There was a young man who said ‘Damn!
Now I perceive that I am
A creature that moves
In predestinate grooves
Not even a bus, but a tram’.
   He was wrong.  'Today' is influenced, but not completely bound, by the past.  Any action or decision taken today is either the result of blind habit and convention or it is directed towards its future consequences, which cannot yet ben fully known.

   There is a third kind of time which is met with in economic theory, that is, logical time in a specified model.


I. LOGICAL TIME

In a properly specified stationary state, there is no distinction between any one day and any other.  On a properly specified growth path, such as a von Neumann ray, exhibiting a particular pace of expansion of employment and of a specified stock of means of production, there is no movement forward and upward or backward and downward, except the movement of the reader's eye along the curve.

   Unfortunately, the great majority of models in the textbooks are not properly specified.  Take, for instance, the familiar Marshallian cross of supply and demand curves showing an equilibrium point in the middle.  At a price above the equilibrium level, offer exceeds demand, and below, demand exceeds offer.

   Now we are told, if price at any moment is not at the equilibrium level, it will tend towards it.  This means that historical events are introduced into a timeless picture.  As Professor SAMUELSON kindly explained to me, ‘When a mathematician says “y rises as x falls”, he is implying nothing about temporal sequences or anything different from “When x is low, y is high”’ [n.1]
[n.1] See J. ROBINSON, 'Misunderstandings in the Theory of Production', ^Greek Economic Review^, Vol. 1, 1, p. 4.
   To move implies a temporal sequence.  To fill in the story of a movement towards equilibrium, a complicated dynamic process must be specified and to specify a process that will actually reach equilibrium is by no means a simple matter. [n.2]
[n.2] See A. MEDIO, 'A Mathematical note on equilibrium in value and distribution', ^Economic Notes^, Siena, Vol. 7, 23 (1978)
   The other favorite diagram in elementary neoclassical textbooks is an isoquant showing a given output produced by different combinations of 'capital' and labour.  The question, raised by THORSTEIN VEBLEN IN 1908 and by myself in 1953, as to whether a 'quantity of capital' is a number of dollars or a stock of productive equipment, has not yet been answered, but even if we allow them to specify it as a number of tons of putty, they are not out of the wood.  Two points on the isoquant represent two different techniques of production, one with a higher ratio of putty to men employed than the other.  A movement from one to the other would involve augmenting the stock of putty or dismissing some workers.  Before we can go on with the story, we want to know which.
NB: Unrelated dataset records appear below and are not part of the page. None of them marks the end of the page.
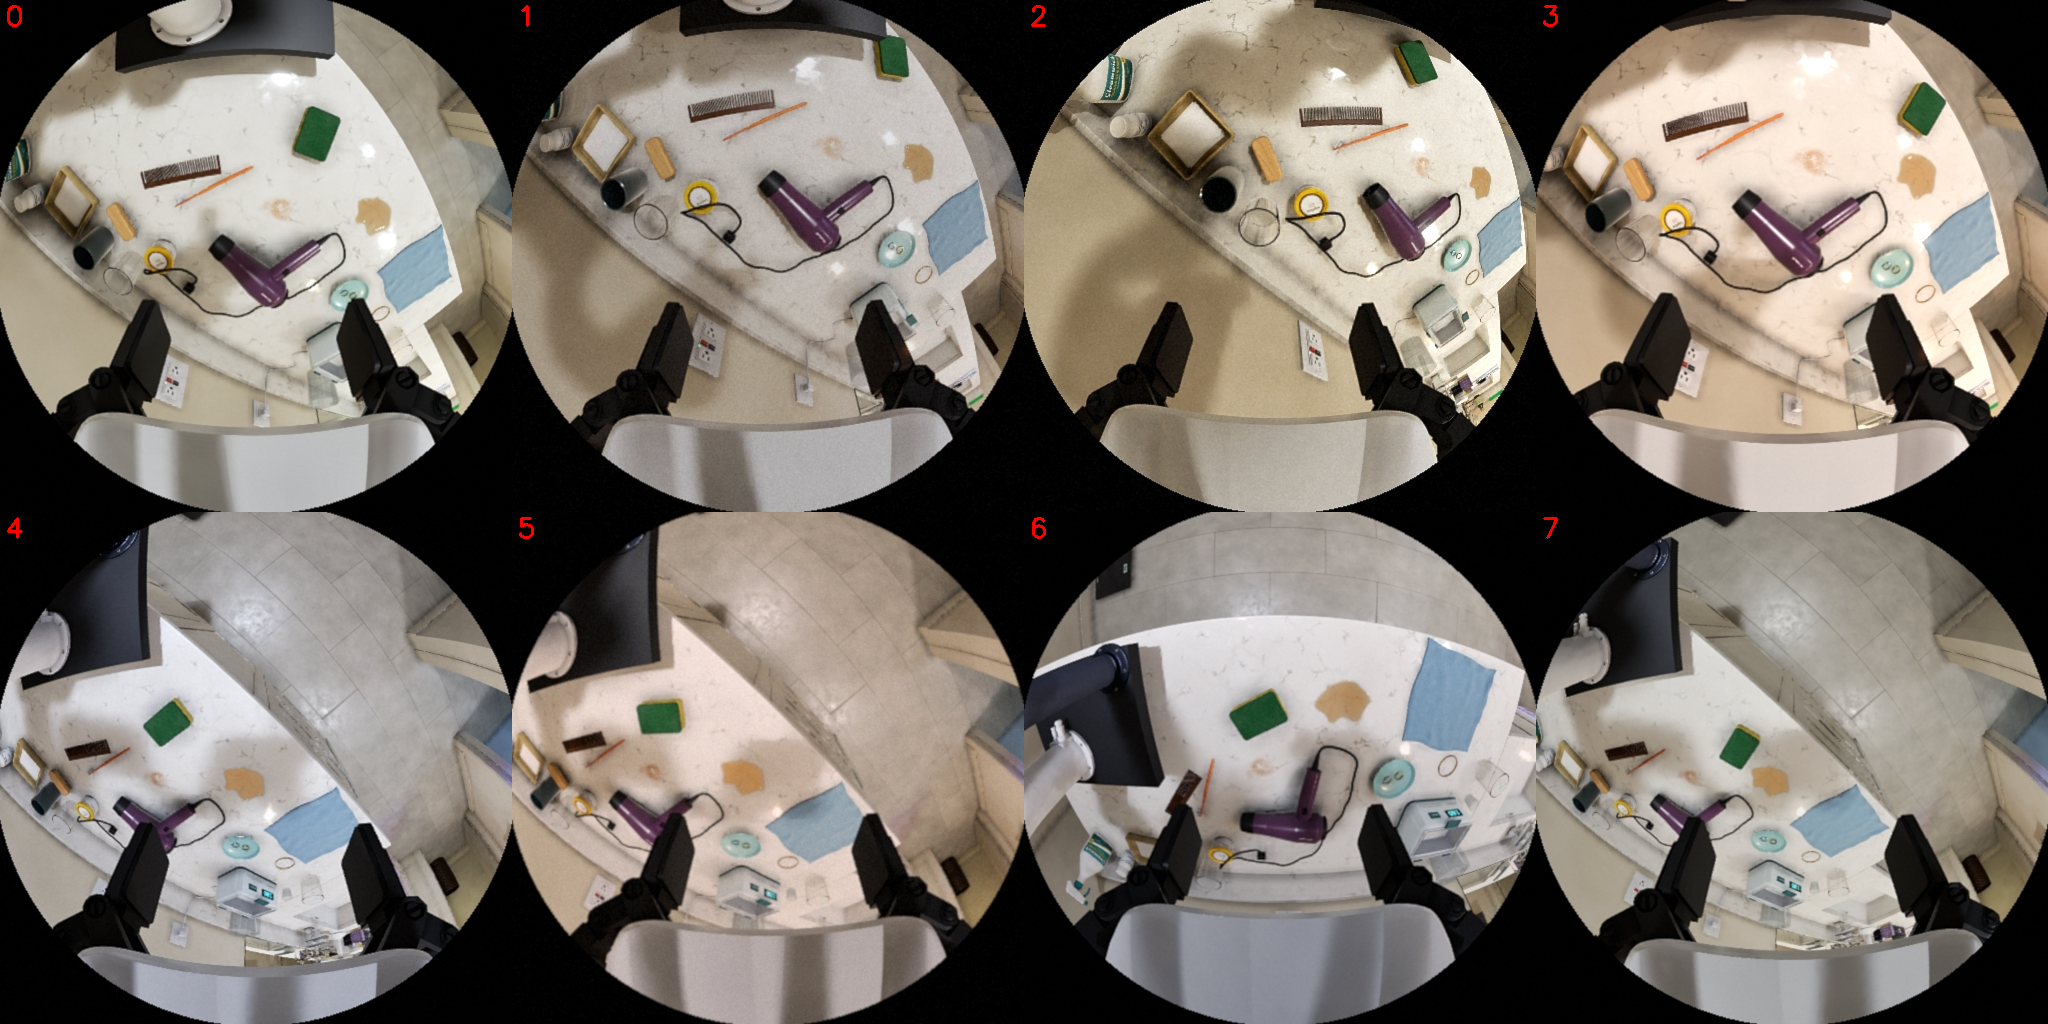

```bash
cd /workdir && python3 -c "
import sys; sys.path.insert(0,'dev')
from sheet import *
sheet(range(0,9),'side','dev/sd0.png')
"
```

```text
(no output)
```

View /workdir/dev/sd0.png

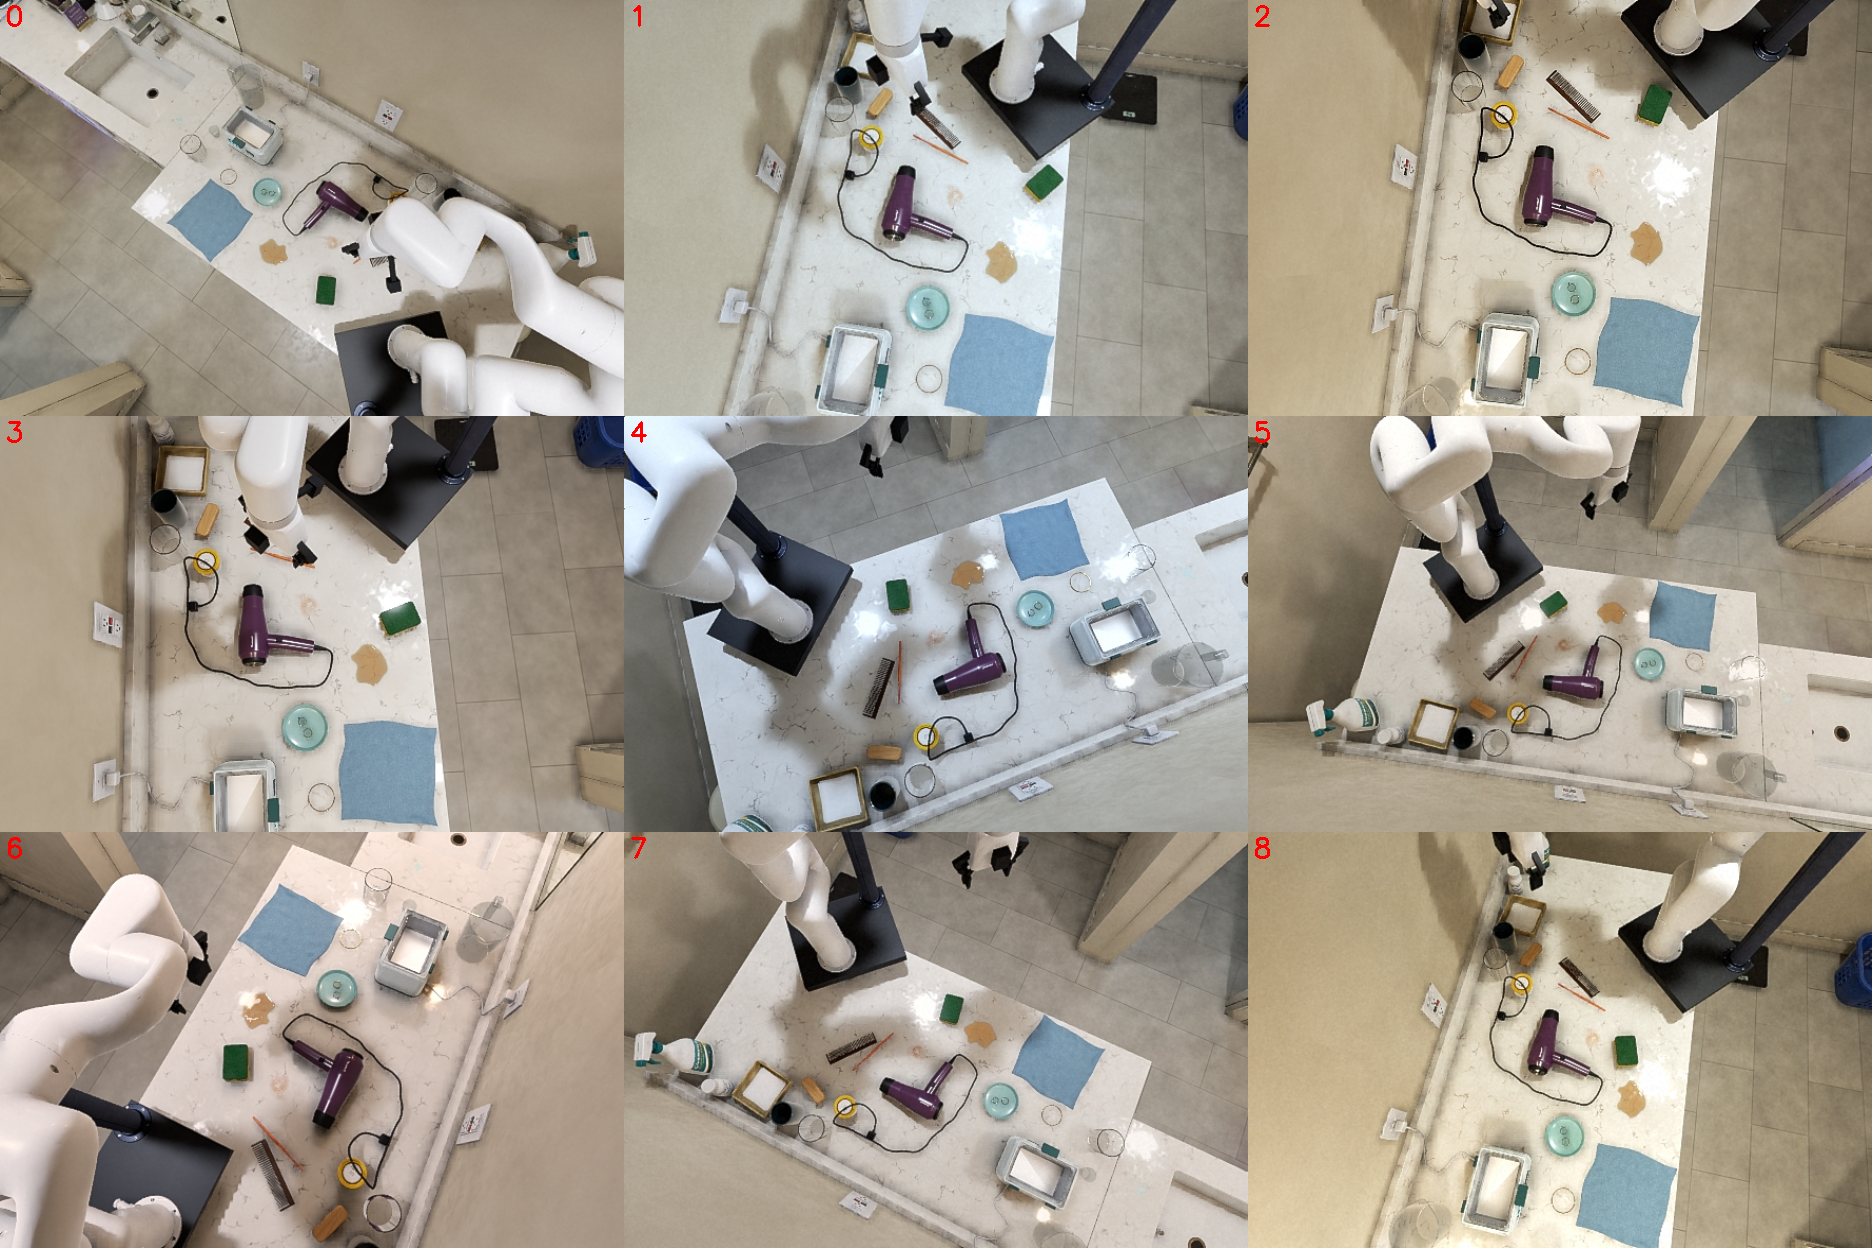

   MARSHALL was aware of the difficulty. [n.3]  He drew a long-period supply curve going forward through time, with economies of scale and learning by doing.  At any date that had once been reached, he conceived that there was a curve running backwards showing lower costs than on the forward curve because economies that have once been achieved would not be lost if demand were to shrink so that output had to be reduced.  But this device raises more problems than it solves.
[n.3] ^Principles^, Appendix H.
   A pseudo-production function (though I confess I was the first to draw one) is not a legitimate construction.  It exhibits different techniques, each with the appropriate stocks of equipment already in being.  This was a protest against a production function with putty capital but it did not go far enough.  It led on to a protest against confusing comparisons of imagined equilibrium positions with movements through historical time.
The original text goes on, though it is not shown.